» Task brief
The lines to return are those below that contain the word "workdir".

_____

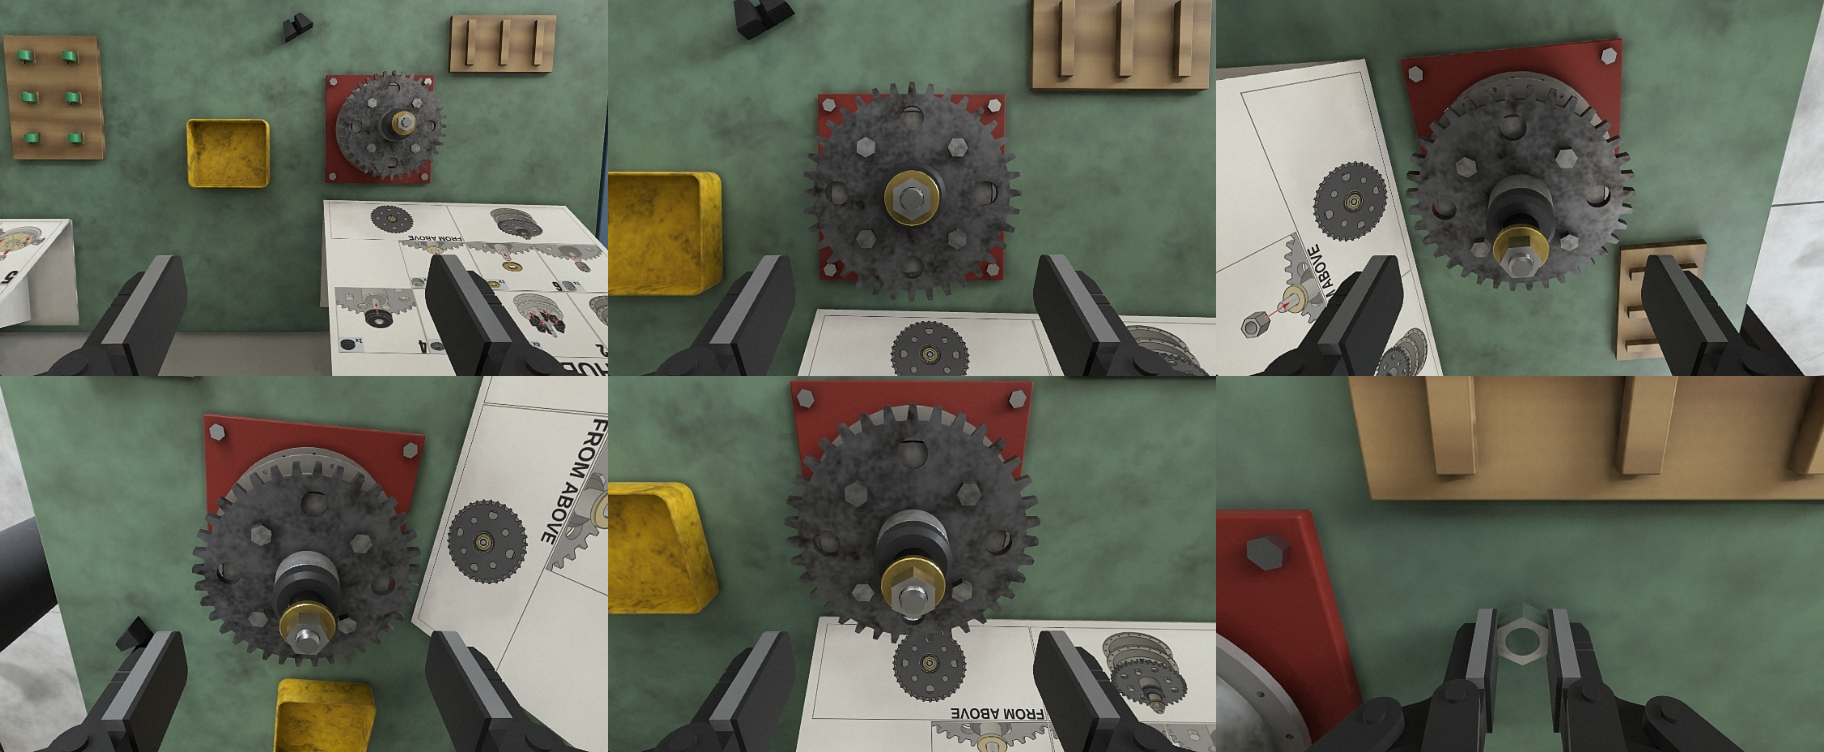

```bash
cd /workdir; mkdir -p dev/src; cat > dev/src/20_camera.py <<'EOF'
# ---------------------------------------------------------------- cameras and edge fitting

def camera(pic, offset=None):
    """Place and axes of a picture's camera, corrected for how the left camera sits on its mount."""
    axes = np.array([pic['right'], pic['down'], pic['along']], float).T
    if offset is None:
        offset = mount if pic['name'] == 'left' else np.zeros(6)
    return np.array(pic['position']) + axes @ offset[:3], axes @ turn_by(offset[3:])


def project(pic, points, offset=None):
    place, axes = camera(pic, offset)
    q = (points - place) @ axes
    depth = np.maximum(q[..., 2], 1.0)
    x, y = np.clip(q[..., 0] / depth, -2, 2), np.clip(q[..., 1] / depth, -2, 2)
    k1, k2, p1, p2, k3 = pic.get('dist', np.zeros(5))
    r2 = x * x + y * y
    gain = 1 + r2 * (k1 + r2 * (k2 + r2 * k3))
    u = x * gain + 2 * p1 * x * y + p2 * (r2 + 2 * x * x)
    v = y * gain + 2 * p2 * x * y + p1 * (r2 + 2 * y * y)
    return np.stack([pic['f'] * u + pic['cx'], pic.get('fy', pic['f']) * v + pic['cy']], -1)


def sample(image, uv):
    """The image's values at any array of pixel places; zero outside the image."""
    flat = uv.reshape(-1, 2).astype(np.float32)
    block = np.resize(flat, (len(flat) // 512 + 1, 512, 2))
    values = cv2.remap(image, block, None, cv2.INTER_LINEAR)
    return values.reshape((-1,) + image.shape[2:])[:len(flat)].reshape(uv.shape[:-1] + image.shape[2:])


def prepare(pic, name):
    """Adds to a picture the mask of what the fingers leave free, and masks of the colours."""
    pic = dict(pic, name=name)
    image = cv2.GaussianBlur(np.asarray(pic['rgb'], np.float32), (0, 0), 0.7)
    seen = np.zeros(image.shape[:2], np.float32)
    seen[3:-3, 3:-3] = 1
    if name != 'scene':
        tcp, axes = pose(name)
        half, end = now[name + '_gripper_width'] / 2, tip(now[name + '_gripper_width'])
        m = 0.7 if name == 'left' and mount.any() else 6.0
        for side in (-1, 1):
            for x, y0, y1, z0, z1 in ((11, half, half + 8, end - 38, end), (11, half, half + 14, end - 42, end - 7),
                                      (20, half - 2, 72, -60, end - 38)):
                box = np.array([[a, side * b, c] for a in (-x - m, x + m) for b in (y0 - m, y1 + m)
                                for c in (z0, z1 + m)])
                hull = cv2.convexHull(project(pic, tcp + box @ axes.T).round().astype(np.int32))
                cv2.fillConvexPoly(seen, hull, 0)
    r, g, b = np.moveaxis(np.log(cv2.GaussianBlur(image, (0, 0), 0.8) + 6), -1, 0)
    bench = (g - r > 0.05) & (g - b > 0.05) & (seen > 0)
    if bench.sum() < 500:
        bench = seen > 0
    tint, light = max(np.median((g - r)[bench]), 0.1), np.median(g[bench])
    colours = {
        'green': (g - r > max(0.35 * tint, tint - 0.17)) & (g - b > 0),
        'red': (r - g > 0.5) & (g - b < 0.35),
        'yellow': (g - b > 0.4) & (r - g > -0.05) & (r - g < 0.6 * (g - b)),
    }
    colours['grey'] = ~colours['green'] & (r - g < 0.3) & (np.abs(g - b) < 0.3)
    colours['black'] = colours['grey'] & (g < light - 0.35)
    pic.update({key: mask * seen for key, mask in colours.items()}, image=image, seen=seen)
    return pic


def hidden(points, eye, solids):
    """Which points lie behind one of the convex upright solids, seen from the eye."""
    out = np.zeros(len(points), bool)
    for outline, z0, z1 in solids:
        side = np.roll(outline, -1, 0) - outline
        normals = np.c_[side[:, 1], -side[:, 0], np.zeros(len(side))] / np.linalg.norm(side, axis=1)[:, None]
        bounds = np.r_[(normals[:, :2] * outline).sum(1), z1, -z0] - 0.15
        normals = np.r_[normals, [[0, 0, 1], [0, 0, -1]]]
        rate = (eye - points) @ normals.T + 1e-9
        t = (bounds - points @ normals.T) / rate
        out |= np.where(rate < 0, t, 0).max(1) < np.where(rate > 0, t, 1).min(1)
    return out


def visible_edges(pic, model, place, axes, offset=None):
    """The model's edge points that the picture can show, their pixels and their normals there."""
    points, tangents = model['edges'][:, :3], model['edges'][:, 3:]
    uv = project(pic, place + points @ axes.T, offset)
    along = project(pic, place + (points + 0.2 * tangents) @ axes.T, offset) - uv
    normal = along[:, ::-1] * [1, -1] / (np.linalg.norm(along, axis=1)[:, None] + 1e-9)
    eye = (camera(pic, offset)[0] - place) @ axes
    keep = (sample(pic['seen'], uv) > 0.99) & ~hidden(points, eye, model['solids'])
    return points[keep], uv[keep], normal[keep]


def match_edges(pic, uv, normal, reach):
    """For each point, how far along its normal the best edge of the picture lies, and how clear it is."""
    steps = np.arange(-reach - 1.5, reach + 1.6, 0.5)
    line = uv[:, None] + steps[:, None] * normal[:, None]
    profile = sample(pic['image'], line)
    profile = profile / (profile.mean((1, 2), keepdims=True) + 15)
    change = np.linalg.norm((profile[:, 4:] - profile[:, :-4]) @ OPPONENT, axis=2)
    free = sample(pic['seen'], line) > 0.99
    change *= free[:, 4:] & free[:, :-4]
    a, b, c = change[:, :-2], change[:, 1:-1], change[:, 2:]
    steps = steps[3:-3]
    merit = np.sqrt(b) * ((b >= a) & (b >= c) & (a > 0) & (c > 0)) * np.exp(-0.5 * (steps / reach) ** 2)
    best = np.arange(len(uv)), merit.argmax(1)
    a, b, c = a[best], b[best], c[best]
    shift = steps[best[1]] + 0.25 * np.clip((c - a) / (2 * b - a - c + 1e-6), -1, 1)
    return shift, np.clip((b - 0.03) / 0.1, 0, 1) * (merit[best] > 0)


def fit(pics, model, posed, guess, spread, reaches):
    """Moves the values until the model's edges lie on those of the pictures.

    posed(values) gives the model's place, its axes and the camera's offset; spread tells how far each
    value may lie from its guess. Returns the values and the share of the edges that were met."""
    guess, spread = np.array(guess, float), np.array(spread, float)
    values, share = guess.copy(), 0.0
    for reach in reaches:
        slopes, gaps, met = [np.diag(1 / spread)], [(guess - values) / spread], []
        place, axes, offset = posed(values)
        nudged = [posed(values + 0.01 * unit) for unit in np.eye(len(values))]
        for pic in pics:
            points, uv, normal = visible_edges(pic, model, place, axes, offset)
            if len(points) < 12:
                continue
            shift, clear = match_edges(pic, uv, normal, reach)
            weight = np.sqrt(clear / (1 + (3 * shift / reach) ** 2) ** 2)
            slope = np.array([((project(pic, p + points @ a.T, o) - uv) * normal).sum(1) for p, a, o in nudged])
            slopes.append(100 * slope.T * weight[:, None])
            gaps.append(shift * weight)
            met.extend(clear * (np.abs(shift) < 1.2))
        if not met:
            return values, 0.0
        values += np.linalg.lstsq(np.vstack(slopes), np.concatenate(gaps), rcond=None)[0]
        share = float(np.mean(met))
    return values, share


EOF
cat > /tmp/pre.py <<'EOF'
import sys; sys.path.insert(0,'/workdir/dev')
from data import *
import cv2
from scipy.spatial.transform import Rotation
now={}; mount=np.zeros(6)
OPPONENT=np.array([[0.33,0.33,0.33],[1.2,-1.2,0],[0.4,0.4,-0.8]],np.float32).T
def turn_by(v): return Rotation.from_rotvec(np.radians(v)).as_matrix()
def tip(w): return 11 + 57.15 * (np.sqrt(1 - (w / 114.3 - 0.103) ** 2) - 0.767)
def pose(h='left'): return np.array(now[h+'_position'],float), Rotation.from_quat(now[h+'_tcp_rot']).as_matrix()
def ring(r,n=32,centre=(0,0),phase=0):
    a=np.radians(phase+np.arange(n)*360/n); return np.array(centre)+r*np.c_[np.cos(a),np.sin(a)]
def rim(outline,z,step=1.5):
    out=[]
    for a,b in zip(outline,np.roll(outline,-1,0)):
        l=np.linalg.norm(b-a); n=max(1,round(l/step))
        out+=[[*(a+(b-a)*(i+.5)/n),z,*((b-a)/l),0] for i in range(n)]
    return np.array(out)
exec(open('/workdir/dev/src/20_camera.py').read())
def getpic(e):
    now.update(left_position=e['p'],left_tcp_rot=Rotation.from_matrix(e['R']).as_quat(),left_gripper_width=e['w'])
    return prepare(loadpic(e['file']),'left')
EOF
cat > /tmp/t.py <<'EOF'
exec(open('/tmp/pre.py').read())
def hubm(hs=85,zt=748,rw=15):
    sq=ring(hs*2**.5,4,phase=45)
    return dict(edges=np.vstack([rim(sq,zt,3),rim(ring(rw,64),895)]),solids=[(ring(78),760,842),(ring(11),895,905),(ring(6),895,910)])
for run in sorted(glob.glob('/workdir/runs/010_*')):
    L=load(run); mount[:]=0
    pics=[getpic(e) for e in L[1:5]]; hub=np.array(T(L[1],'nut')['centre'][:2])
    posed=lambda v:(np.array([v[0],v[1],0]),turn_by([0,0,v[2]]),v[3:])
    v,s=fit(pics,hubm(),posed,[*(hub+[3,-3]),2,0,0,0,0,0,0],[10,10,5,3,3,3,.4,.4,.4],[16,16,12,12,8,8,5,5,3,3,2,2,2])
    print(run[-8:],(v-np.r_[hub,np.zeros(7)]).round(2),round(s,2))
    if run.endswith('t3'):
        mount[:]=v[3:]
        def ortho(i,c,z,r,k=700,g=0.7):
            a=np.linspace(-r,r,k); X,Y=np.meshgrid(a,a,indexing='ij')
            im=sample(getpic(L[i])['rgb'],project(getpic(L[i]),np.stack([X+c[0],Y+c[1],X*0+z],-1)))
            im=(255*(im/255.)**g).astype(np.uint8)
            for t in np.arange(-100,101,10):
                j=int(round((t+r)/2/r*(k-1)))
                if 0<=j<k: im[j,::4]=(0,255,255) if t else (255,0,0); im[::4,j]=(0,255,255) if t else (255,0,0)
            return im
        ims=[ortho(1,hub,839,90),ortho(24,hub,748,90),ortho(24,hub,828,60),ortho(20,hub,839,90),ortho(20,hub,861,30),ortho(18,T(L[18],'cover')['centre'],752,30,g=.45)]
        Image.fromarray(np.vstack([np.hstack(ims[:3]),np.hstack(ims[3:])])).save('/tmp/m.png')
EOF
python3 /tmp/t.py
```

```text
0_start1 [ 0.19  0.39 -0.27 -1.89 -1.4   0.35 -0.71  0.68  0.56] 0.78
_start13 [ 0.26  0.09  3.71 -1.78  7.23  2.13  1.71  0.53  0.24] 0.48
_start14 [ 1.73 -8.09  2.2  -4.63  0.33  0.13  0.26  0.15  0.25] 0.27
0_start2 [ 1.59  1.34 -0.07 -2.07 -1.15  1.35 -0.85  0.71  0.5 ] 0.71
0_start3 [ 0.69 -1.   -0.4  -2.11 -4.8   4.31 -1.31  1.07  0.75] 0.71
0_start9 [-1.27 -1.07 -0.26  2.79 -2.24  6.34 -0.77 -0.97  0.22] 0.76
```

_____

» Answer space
cd /workdir; mkdir -p dev/src; cat > dev/src/20_camera.py <<'EOF'
import sys; sys.path.insert(0,'/workdir/dev')
exec(open('/workdir/dev/src/20_camera.py').read())
for run in sorted(glob.glob('/workdir/runs/010_*')):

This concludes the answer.